Whoops. Yes, I meant to say “6th millenium BC”. Thanks-
They are not close enough to be understood. I’ve never studied Arabic, but I do enjoy Hebrew etymology and I can tell where some Arabic and Hebrew words have the same root, but by no means could I even make or understand a sentence in Arabic.
:smack: I stand corrected, it is exactly as you say ruadh.
I have now taken a toddle out on the net and seen that at least in written terms, I could definatly follow along with Scottish Gaelic, at least in the same respect as I can (as a Swedish speaker) with Danish and Norweigen. From the little I have seen of Manx I am not entirely sure I would have been able to understand, but that could also be to do with the typically crap level of my Irish. Thanks for the heads up ruadh!
I’ve studied both. To a comparative linguist, the close resemblances between Arabic and Hebrew are many and obvious. The conjugation of the verb, the VSO syntax (something they share with Celtic), and the hundreds of three-letter roots they share in common. Often the shared root has the same meaning, but just as often it has a different (though possibly related) meaning.
None of this adds up to mutual intelligibility, however. There are many sound changes between the two. Hebrew sh corresponds to either th or s in Arabic. The sound correspondences are very regular, but you would have to know some comparative linguistics to see how strong the resemblances are.
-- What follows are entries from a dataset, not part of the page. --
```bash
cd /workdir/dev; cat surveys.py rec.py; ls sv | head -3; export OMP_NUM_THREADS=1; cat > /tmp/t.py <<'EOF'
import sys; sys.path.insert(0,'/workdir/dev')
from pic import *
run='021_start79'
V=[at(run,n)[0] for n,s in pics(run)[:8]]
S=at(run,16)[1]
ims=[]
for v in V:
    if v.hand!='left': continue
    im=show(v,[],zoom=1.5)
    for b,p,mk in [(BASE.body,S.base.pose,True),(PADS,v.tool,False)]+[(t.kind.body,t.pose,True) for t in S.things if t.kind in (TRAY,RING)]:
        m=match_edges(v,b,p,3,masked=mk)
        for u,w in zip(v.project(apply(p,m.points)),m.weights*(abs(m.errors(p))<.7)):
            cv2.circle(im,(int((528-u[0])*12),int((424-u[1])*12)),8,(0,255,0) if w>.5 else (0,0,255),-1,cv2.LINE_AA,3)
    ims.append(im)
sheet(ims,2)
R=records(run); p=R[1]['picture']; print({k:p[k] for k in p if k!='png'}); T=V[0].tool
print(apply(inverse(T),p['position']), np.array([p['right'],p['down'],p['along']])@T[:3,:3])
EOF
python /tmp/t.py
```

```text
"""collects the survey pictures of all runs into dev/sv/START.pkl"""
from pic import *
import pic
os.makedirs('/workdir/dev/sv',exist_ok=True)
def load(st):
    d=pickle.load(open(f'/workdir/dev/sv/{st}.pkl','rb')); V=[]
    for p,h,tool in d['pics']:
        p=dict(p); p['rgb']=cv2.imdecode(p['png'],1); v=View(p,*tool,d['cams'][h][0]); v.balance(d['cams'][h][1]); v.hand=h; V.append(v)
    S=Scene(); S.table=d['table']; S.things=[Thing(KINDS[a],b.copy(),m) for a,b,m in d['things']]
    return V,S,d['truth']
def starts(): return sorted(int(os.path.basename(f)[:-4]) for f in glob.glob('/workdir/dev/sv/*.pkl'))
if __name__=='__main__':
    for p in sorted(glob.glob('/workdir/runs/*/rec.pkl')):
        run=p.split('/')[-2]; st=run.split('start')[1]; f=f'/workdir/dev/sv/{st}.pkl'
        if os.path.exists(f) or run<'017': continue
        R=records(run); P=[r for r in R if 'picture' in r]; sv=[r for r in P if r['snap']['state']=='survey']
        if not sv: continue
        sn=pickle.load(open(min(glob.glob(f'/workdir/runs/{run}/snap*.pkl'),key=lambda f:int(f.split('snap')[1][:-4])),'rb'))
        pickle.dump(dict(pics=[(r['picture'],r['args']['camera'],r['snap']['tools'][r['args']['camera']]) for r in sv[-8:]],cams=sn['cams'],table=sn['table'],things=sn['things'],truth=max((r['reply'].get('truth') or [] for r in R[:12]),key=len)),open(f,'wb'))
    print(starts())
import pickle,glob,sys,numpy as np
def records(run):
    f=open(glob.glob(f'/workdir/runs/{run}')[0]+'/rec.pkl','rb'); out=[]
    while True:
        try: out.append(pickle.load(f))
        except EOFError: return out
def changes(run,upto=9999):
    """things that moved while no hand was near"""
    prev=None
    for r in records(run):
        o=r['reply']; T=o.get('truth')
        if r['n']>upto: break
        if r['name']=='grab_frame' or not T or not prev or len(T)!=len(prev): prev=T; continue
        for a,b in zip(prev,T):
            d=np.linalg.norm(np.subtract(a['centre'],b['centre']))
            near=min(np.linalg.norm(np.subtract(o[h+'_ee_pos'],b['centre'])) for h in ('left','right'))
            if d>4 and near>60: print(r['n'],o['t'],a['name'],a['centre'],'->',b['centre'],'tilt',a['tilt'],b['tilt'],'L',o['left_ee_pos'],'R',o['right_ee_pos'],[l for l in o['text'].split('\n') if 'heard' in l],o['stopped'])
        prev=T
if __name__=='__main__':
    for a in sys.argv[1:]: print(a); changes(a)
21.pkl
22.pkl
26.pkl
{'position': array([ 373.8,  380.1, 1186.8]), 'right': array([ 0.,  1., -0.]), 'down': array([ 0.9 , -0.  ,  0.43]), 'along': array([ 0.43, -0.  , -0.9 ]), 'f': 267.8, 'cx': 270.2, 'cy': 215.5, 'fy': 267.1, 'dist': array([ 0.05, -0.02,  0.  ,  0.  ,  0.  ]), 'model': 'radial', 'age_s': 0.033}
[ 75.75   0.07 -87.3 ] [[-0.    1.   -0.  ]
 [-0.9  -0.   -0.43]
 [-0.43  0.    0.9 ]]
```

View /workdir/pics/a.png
It’s like English and Dutch, a good analogy, or English and German.
Tigrinya is another Semitic language, so while there are no doubt Arabic loanwords in Tigrinya, there are also cognates that have always been shared by both languages from their earliest origins. Ge‘ez, Amharic, and Tigrinya belong to the branch of South Semitic, not as closely related as the West Semitic Hebrew and Arabic are to each other
In fact, there is a story told about an Arab terrorist group that were holding a group of Israeli schoolchildren hostage, demanding the release of prisoners. The negotiator spoke to them in Arabic, but occasionally tossed in a Hebrew phrase that the children could understand, to comfort them. Meanwhile, the Israeli SWAT team got in position, and the negotiator, in the midst of his Arabic, added in Hebrew “Quickly get down on the floor!” The children hit the floor, the SWAT team got the terrorists. One child had a minor wound in the leg.
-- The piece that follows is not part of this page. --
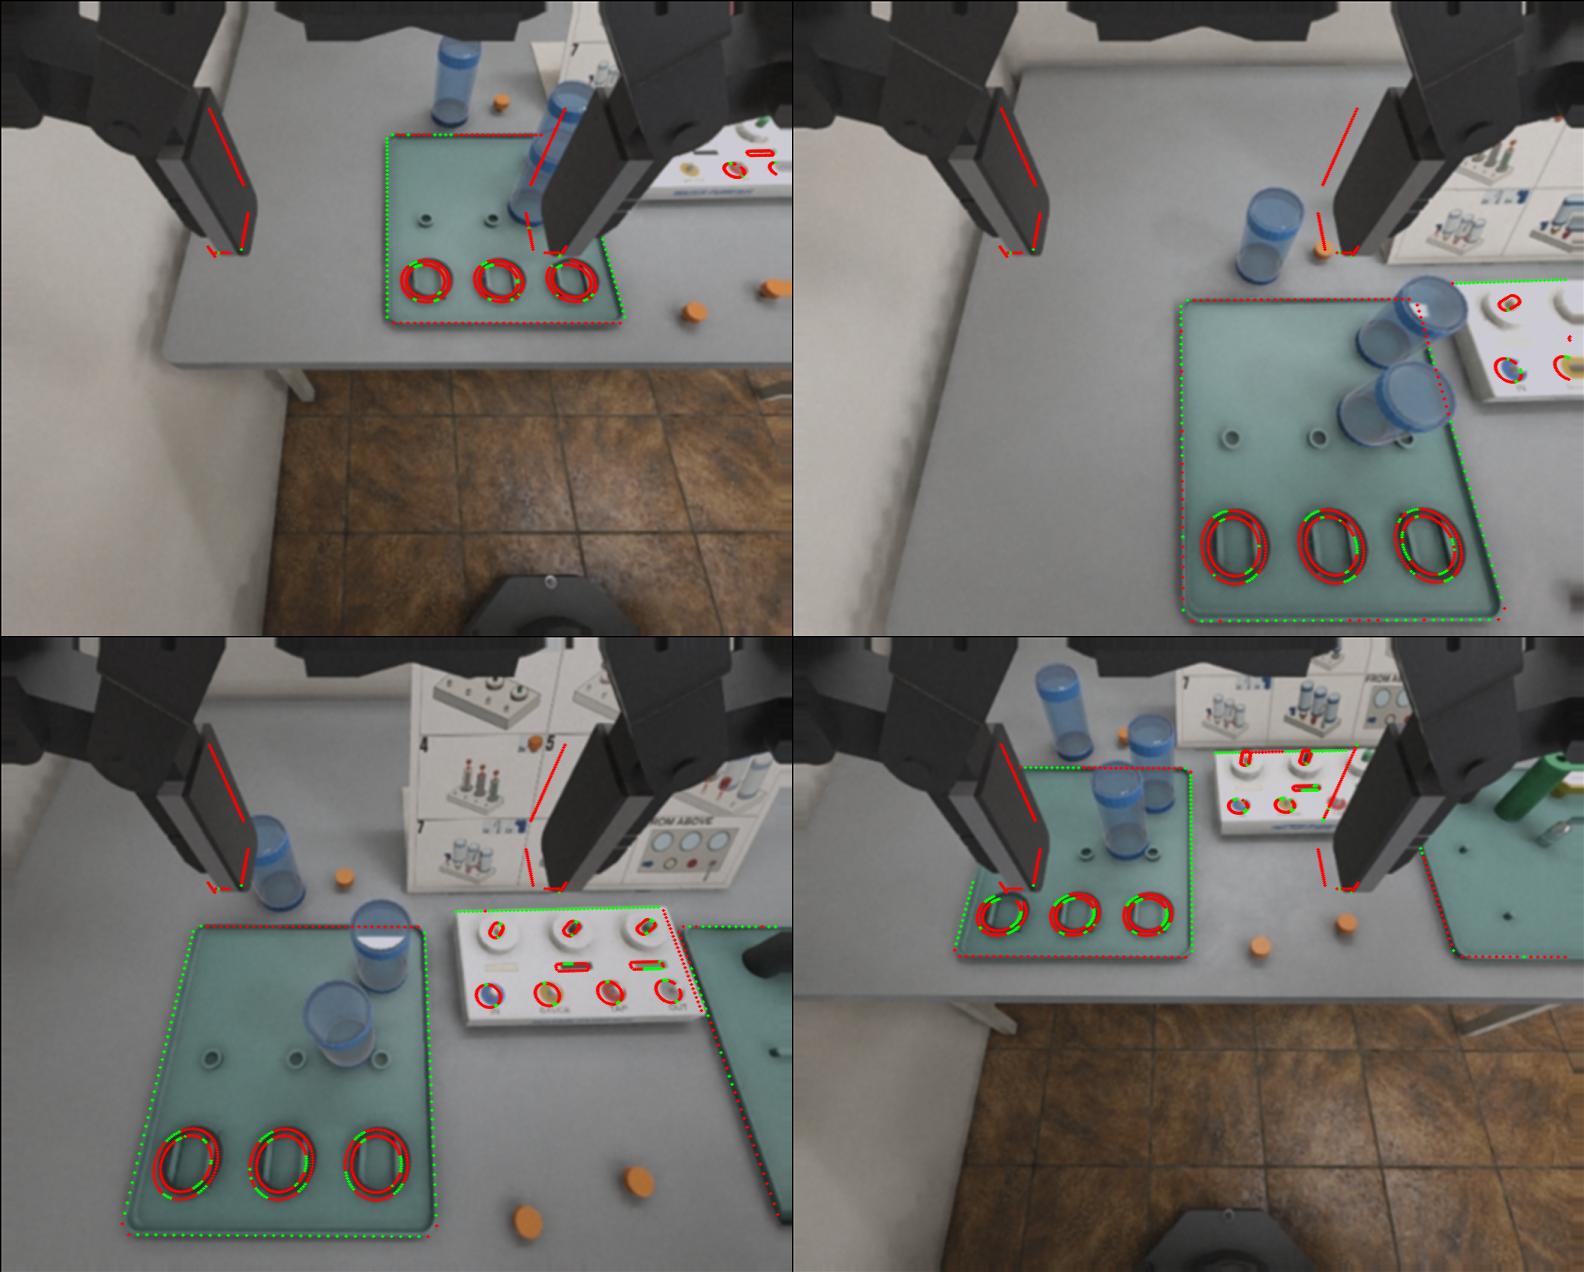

Of course, that was back in the balmy days when terrorists had negotiable goals.
But the point is that Hebrew and Arabic are not mutually understandable, other than picking out a word here and there.
The Finno-Ugric language family is what you’re looking for, I believe. But what is “Koran” (aside from the Holy book, that is)? I’ve never heard of it.
The OP also asked about Amharic. Assuming that that’s an alternate name for Aramaic, that language is very close to Hebrew, and is in fact the language that most of the Talmud is in. It’s almost certain that Hebrew speakers would be able to get the gist of an Aramaic statement.